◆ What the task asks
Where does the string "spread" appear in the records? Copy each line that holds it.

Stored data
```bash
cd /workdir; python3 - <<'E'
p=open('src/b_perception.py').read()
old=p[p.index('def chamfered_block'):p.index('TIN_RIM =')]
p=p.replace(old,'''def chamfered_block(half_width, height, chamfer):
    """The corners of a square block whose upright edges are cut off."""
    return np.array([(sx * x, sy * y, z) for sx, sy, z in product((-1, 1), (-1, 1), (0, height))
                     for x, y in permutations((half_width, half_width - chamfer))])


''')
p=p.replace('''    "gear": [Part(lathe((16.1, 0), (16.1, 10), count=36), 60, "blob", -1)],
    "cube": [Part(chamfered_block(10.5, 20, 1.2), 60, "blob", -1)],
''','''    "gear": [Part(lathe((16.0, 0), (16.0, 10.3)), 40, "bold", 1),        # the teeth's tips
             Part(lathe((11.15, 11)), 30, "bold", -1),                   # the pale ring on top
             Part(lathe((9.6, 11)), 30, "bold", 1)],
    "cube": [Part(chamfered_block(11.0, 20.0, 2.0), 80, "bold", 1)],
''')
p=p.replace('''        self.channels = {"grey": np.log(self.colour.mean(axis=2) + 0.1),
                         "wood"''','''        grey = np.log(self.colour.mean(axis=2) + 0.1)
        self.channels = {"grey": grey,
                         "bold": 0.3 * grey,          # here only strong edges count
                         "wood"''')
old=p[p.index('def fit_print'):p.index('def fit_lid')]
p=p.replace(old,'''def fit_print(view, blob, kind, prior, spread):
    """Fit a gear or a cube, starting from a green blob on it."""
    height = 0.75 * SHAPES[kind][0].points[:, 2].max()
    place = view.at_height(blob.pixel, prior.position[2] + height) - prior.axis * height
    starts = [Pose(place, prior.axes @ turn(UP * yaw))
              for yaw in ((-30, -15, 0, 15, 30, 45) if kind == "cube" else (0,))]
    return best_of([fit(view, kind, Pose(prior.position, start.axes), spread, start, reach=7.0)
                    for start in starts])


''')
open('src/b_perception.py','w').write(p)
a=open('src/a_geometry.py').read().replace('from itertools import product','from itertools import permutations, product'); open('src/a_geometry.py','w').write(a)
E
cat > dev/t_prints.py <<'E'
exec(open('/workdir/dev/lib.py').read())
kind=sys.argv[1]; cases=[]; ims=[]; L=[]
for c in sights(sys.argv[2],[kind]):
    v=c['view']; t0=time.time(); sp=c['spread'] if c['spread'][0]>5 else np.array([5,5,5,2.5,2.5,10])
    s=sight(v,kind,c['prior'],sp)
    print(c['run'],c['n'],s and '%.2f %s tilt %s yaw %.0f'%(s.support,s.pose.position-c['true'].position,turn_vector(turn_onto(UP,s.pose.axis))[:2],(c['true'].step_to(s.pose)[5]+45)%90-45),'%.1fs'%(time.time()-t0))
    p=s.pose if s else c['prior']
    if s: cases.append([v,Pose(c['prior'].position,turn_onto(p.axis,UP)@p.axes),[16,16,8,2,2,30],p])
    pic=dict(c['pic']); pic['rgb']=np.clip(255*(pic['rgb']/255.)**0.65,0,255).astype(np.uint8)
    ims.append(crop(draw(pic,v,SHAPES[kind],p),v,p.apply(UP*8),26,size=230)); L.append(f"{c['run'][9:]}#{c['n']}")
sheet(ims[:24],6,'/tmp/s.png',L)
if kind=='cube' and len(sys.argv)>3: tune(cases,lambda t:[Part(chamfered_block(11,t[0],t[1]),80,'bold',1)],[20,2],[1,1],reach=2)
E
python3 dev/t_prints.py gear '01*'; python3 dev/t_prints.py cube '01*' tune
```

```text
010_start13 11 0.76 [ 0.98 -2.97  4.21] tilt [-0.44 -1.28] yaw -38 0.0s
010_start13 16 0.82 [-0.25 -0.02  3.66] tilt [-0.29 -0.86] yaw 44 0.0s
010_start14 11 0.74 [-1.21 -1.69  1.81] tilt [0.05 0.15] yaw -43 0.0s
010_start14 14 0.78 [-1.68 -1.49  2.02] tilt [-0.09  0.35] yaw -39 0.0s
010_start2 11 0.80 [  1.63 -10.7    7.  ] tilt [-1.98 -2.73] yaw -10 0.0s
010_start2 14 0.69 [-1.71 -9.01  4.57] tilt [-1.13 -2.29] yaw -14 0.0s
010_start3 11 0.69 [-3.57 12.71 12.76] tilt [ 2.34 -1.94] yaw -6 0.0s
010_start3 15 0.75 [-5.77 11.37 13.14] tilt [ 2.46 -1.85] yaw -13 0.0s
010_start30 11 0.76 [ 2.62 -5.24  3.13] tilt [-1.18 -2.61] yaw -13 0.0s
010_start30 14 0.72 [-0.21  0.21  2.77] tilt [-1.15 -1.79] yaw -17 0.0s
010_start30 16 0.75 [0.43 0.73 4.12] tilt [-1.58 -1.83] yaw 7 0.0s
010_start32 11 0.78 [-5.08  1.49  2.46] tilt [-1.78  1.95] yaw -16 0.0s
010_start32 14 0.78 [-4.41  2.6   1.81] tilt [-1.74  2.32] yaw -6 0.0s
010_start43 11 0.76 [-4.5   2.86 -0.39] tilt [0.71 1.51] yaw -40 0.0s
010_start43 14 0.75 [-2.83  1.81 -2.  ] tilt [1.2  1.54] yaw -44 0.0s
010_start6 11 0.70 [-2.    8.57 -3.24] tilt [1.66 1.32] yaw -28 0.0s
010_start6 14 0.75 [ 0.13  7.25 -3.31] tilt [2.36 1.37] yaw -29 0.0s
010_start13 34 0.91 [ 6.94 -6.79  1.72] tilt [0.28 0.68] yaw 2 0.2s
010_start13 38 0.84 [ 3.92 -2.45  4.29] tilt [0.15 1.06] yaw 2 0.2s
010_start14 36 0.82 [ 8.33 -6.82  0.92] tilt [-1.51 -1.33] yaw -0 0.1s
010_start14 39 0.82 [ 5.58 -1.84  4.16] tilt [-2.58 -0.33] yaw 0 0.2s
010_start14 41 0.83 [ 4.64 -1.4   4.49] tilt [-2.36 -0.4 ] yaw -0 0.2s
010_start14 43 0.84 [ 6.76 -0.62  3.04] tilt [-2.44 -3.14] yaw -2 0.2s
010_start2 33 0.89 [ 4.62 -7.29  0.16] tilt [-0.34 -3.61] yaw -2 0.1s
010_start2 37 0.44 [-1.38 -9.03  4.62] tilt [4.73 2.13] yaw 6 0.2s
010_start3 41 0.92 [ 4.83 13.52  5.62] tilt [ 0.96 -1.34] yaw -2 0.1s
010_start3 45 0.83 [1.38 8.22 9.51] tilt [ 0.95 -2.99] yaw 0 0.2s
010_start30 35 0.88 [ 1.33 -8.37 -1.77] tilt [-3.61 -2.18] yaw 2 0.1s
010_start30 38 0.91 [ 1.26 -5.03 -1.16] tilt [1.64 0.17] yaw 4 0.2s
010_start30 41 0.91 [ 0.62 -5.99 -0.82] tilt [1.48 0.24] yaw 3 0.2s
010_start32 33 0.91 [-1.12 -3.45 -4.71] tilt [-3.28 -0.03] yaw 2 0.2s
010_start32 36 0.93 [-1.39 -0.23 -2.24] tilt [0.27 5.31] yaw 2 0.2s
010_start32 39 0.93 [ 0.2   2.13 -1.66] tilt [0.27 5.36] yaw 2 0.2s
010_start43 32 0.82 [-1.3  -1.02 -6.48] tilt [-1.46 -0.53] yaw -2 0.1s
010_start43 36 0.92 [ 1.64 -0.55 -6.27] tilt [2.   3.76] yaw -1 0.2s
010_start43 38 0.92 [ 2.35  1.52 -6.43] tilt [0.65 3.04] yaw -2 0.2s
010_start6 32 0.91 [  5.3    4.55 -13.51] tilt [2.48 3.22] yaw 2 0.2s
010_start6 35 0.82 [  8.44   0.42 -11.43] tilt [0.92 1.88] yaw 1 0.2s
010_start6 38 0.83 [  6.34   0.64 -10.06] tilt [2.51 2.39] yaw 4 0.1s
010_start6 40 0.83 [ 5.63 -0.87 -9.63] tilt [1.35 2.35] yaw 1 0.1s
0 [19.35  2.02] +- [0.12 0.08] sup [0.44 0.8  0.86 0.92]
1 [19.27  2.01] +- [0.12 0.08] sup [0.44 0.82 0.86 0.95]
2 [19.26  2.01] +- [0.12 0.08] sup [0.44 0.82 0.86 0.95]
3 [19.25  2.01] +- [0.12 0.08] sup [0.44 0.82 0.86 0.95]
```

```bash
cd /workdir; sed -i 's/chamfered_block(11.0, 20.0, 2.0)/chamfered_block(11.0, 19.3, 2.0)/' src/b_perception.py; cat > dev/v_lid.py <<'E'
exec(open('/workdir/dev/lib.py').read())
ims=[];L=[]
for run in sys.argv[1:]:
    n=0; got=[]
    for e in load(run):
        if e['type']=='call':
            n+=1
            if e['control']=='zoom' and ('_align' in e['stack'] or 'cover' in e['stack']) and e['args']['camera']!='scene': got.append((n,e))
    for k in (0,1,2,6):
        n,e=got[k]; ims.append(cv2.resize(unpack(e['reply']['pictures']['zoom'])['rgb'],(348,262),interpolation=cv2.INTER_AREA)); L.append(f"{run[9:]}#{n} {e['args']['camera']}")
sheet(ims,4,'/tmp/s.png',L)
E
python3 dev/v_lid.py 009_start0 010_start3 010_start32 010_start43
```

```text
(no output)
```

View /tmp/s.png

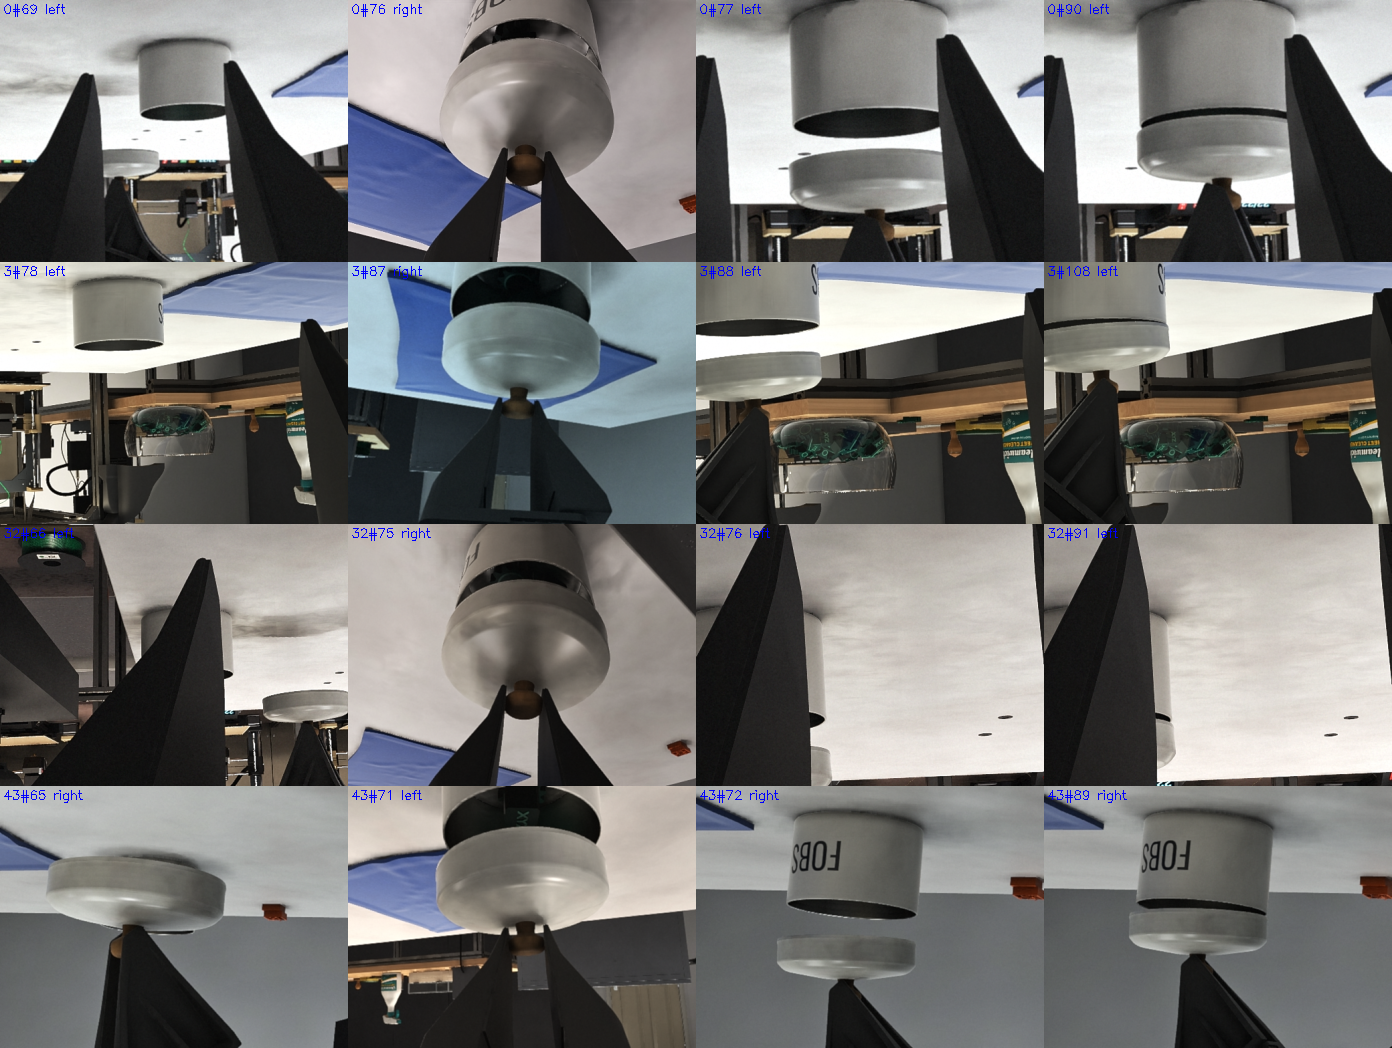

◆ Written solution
p=p.replace(old,'''def fit_print(view, blob, kind, prior, spread):
    return best_of([fit(view, kind, Pose(prior.position, start.axes), spread, start, reach=7.0)
    v=c['view']; t0=time.time(); sp=c['spread'] if c['spread'][0]>5 else np.array([5,5,5,2.5,2.5,10])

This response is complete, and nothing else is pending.